What free software offers is a diversity of choice. Although we can understand how the situation developed, one wonders how wise it is for so many critical services around the world to hedge their bets on a single distribution of a single operating system made by a single stupefyingly predatory monopoly in Redmond, Washington. Instead, we can imagine a more horizontal structure, where this airline and this public library are using different versions of GNU/Linux, each with their own security teams and on different versions of the Linux(-libre) kernel. For example, a library in Vietnam wouldn't necessarily be dependent on an American software company for their day-to-day work.

As of our writing, we've been unable to ascertain just how much access to the Windows kernel source code Microsoft granted to CrowdStrike engineers. (For another thing, the root cause of the problem appears to have been an error in a configuration file.) But this being the free software movement, we could guarantee that all security engineers and all stakeholders could have equal access to the source code, proving the old adage that "with enough eyes, all bugs are shallow." There is no good reason to withhold code from the public, especially code so integral to the daily functioning of so many public institutions and businesses.

In a cunning PR spin, it appears that Microsoft has started blaming the incident on third-party firms' access to kernel source and documentation.
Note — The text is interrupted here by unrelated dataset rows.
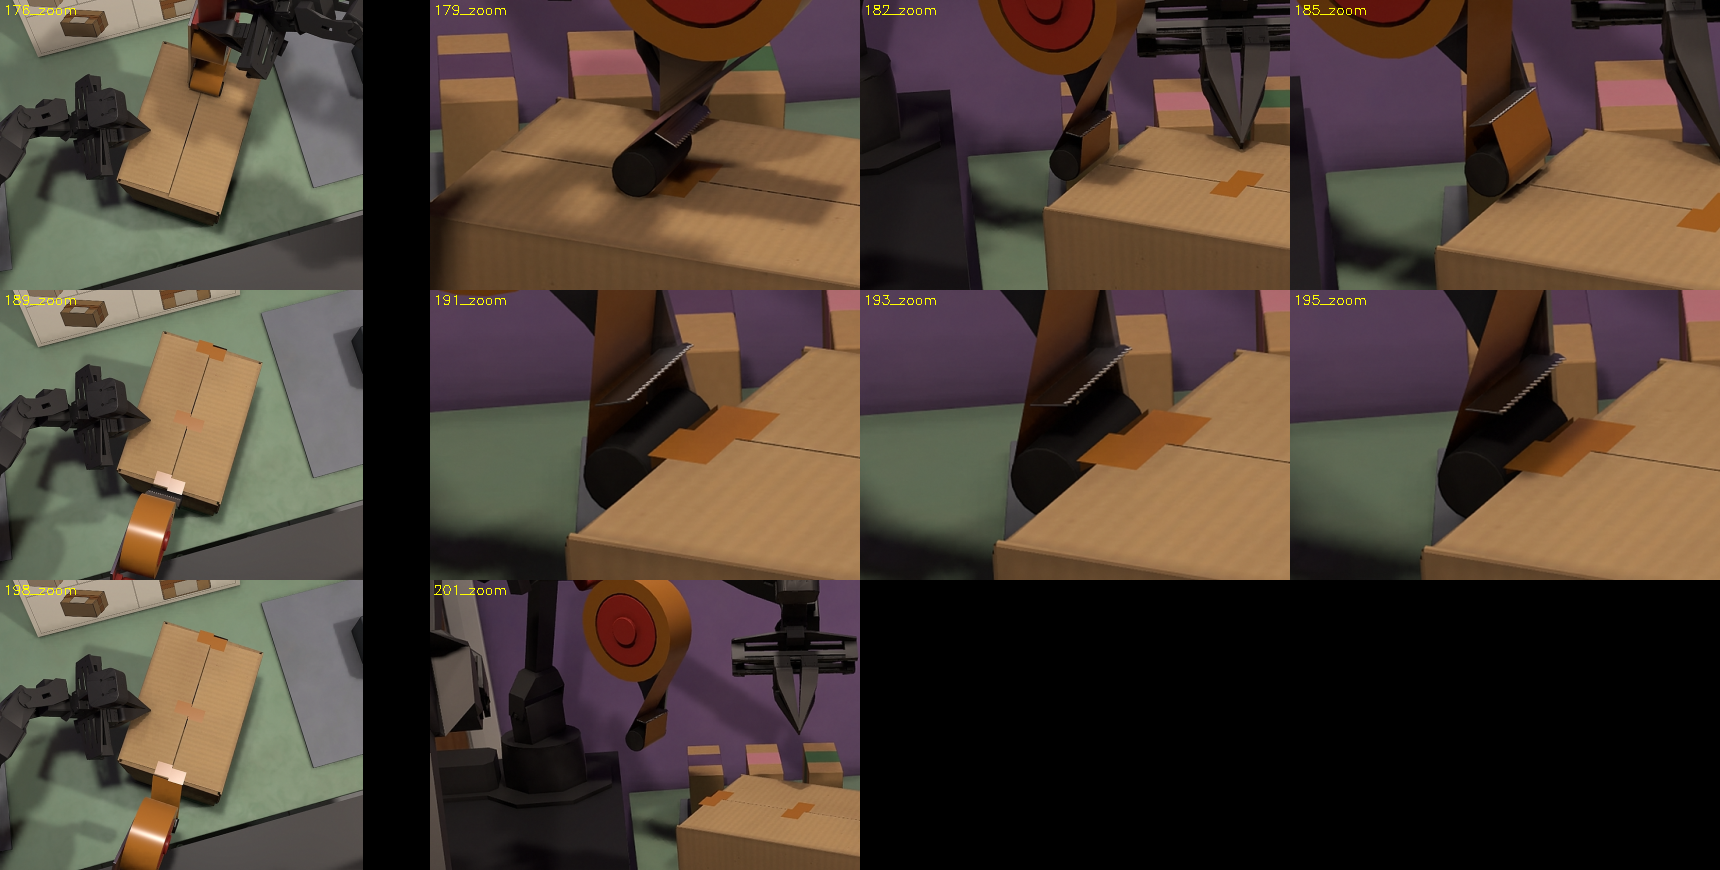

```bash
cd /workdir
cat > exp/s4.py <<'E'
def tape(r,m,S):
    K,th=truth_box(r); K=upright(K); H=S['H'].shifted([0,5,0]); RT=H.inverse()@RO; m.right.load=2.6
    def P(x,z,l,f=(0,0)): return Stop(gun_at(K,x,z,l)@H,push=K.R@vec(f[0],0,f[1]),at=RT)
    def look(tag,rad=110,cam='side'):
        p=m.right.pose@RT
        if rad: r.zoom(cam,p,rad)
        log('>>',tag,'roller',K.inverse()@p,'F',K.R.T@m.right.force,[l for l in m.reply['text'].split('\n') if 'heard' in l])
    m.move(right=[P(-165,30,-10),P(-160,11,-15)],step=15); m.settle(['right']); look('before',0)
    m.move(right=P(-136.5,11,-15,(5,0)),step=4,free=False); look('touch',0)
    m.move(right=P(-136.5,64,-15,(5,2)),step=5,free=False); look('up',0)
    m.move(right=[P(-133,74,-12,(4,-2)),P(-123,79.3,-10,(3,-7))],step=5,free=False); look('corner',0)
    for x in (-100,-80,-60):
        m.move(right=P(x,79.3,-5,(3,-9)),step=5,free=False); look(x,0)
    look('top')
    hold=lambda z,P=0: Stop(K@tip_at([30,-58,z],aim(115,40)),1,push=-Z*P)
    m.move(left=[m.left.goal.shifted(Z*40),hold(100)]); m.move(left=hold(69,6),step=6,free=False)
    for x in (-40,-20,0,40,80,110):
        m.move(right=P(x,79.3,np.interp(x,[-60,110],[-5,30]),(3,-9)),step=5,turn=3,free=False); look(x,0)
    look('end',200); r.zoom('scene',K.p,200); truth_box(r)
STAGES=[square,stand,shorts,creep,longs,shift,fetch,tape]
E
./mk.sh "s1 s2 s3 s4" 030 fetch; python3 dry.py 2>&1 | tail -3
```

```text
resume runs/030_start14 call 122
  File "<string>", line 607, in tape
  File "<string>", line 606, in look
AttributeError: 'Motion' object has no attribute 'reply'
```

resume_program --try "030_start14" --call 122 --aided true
Translated out of Redmond-ese, the point they are trying to make amounts to "if only we'd been allowed to be more secretive, this wouldn't have happened!" Anyone with so much as a basic understanding of software development can see that this argument doesn't hold water, just as anyone with a basic understanding of rhetoric can appreciate the irony that the same company that develops Copilot is whinging about the need to keep code secret from others.

We also need to see that calling for a diversity of providers of nonfree software that are mere front ends for "cloud" software doesn't solve the problem. Correcting it fully requires switching to free software that runs on the user's own computer.

The Free Software Foundation is often accused of being utopian, but we are well aware that moving airlines, libraries, and every other institution affected by the CrowdStrike outage to free software is a tremendous undertaking. Given free software's distinct ethical advantage, not to mention the embarrassing damage control underway from both Microsoft and CrowdStrike, we think the move is a necessary one. The more public an institution, the more vitally it needs to be running free software.